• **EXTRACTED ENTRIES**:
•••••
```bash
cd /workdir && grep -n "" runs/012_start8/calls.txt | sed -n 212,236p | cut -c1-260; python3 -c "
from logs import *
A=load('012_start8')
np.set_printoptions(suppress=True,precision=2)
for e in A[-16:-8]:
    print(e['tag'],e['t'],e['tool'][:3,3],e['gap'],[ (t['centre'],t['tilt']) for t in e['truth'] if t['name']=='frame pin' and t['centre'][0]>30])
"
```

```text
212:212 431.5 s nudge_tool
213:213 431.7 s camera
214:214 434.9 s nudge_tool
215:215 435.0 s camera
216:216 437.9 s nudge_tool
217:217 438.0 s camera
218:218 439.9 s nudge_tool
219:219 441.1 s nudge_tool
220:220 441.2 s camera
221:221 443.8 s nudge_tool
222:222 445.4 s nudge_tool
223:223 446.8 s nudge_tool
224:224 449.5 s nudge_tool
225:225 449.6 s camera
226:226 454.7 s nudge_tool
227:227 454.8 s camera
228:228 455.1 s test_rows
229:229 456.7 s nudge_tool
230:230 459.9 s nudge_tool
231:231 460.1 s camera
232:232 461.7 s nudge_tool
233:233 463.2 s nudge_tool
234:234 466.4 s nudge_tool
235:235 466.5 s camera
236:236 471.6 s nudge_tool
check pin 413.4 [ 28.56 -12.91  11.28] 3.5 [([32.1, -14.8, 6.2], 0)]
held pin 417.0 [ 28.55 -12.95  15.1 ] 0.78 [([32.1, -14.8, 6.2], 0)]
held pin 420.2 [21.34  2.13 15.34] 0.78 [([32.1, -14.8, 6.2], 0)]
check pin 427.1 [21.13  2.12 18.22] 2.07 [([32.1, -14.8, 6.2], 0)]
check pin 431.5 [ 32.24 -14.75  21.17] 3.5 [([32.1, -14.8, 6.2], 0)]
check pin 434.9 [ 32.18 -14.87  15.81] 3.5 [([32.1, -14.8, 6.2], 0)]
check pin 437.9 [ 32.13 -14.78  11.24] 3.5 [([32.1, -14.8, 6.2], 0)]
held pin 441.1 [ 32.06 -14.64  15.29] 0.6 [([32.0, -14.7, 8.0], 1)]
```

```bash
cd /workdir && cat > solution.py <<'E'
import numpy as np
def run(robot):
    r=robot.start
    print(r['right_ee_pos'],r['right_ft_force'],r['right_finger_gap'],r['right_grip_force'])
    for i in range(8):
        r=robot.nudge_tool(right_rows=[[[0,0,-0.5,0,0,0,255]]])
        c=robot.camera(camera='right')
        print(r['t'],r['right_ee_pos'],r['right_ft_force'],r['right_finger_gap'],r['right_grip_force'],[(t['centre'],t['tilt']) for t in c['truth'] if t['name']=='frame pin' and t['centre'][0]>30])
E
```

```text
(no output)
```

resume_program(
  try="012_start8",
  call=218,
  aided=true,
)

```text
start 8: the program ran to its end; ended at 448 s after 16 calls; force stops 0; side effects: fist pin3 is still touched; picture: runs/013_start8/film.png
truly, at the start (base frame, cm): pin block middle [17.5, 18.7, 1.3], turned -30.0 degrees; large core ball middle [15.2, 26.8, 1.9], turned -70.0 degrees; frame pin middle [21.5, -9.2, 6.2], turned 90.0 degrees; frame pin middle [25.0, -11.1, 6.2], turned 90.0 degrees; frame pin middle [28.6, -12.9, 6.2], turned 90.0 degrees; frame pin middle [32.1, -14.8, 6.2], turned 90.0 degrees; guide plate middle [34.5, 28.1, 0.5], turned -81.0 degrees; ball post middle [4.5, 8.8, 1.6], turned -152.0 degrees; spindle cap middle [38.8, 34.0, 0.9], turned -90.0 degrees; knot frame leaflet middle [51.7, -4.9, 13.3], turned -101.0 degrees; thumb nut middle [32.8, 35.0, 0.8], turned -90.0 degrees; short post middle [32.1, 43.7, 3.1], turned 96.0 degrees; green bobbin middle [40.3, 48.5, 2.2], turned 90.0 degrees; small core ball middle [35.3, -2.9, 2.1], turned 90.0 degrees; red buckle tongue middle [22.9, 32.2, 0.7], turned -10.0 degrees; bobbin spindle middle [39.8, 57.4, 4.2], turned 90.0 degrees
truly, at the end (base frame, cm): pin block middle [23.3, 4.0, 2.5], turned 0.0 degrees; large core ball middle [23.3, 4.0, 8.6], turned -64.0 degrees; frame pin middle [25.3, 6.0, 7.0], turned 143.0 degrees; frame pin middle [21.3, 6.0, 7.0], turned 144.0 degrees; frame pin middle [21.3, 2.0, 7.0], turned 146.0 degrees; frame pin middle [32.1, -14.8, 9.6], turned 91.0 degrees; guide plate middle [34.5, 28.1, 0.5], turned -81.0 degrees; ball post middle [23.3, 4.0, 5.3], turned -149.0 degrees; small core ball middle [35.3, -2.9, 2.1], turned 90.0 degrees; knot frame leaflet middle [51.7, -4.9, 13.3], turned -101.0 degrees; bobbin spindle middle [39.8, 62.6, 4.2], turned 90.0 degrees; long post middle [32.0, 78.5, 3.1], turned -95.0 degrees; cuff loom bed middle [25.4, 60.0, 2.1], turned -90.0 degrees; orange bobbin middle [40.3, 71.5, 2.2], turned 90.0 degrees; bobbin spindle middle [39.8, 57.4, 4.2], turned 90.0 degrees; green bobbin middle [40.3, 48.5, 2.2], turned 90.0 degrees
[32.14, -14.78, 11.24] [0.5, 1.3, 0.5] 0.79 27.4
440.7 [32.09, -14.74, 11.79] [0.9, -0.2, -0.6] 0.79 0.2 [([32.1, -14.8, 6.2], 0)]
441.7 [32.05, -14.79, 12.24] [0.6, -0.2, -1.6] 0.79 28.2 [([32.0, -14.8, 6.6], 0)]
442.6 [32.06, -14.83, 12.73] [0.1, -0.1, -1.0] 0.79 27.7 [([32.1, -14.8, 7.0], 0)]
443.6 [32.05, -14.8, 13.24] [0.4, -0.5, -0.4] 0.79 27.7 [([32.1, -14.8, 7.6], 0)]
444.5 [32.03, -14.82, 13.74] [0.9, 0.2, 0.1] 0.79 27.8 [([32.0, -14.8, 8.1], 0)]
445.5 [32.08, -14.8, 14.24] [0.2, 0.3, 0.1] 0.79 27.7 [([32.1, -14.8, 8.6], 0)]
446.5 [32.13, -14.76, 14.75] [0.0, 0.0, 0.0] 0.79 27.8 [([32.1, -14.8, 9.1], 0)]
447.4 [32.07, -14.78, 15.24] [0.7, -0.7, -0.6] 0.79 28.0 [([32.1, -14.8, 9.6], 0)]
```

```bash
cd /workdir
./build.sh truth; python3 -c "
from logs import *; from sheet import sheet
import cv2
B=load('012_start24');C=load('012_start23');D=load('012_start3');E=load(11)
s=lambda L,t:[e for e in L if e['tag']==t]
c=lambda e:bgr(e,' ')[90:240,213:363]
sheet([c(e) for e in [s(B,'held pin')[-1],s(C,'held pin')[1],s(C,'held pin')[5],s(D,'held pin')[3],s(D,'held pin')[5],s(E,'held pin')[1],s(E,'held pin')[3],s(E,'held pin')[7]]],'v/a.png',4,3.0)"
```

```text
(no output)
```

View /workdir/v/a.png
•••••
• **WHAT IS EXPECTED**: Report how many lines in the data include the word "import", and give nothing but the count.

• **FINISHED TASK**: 4